Viennent ensuite un Châteauneuf-du-Pape La Bernardine Chapoutier vers 1960 (année illisible), le Châteauneuf-du-Pape J. Mommessin 1933 que j’ai apporté (il s’agit de la maison bourguignonne fondée en 1865, célèbre pour son Clos de Tart) et un Châteauneuf-du-Pape Domaine de Beaucastel rouge 1954 dont la bouteille soufflée à la main et lourde est très ancienne. Le Chapoutier est très beau. Toute cette série est vraiment très belle. On attend très longtemps que le plat arrive, et le 1933 est éblouissant, nettement plus jeune que le 1954. Son niveau parfait et son bouchon remarquablement intact impressionnent mes convives.

Nous avons ensuite trois Châteauneuf-du-Pape Clos des Papes, le 1988, le 1983 et le 1985. Le 1988 est un peu strict, limité, sévère. Le 1983 est brillant. Le 1985 est entre les deux, puis me plait plus. Les trois sont assez âpres, au goût de poivre et de tabac. Ils représentent le Châteauneuf-du-Pape dans sa maturité.
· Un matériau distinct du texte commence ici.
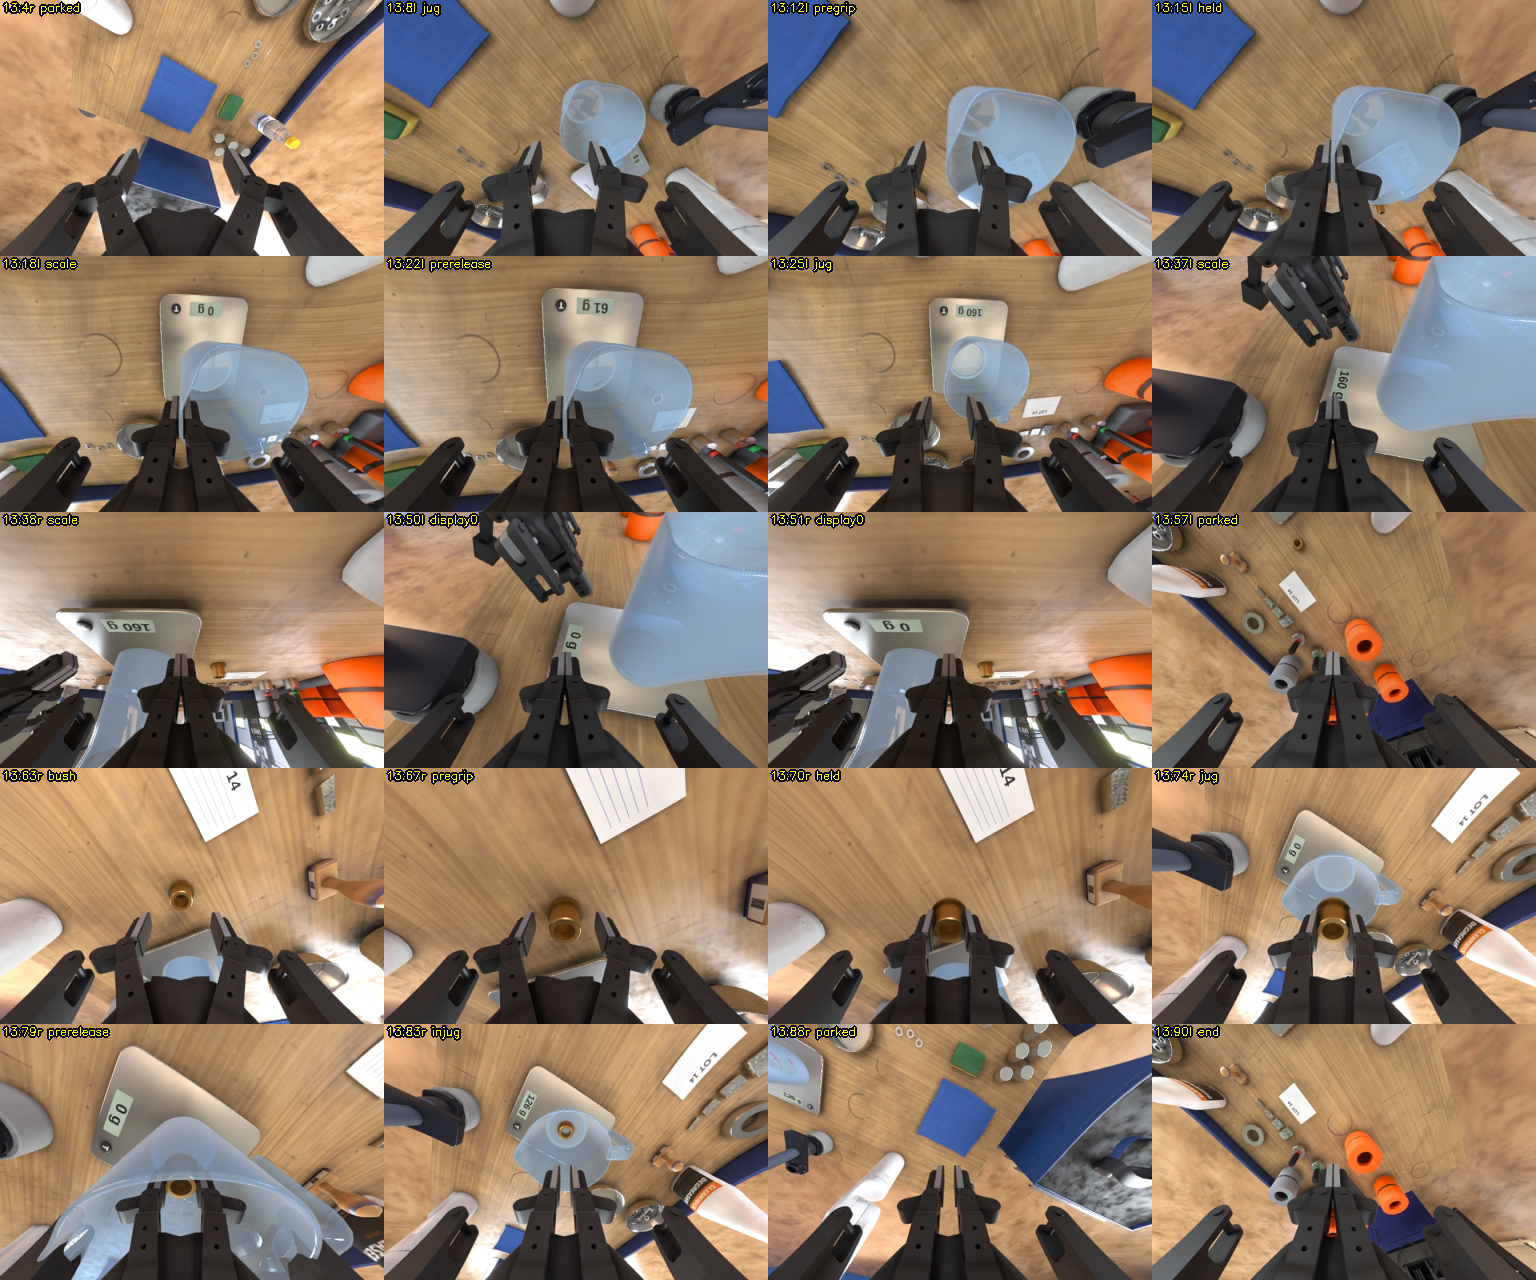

Nous suivons avec trois Châteauneuf-du-Pape Domaine du Pégau Cuvée Laurence, le 1983, le 1995 et le 2001. Ce Châteauneuf-du-Pape est extrêmement célèbre et à la mode sur tous les forums. J’avais eu extrêmement de mal avec son da Capo 2003, vraiment loin de tout vin habituel. La densité du 1983 est superbe. C’est beau, dense, franc, fait de poivre, de cassis, de tabac et de bois. Le 1995 est strictement identique avec simplement un peu plus de fruit rouge. Le 2001 est une promesse de grand vin, mais pour mon palais, c’est encore trop jeune. Le 1983 est éblouissant sur la viande de veau.

La dernière série est : Châteauneuf-du-Pape Bonneau 1996, Châteauneuf-du-Pape Beaucastel 1989 et Châteauneuf-du-Pape Clos du Caillou 1998. Le 1996 est un peu coincé, le 1989 n’est pas encore ouvert et le 1998 est magnifique, d’une structure précise. C’est un beau vin. Quand le 1989 s’ouvre, il prend le pas sur les deux autres. Je fais mon classement et l’un des convives demande qu’on fasse notre tiercé.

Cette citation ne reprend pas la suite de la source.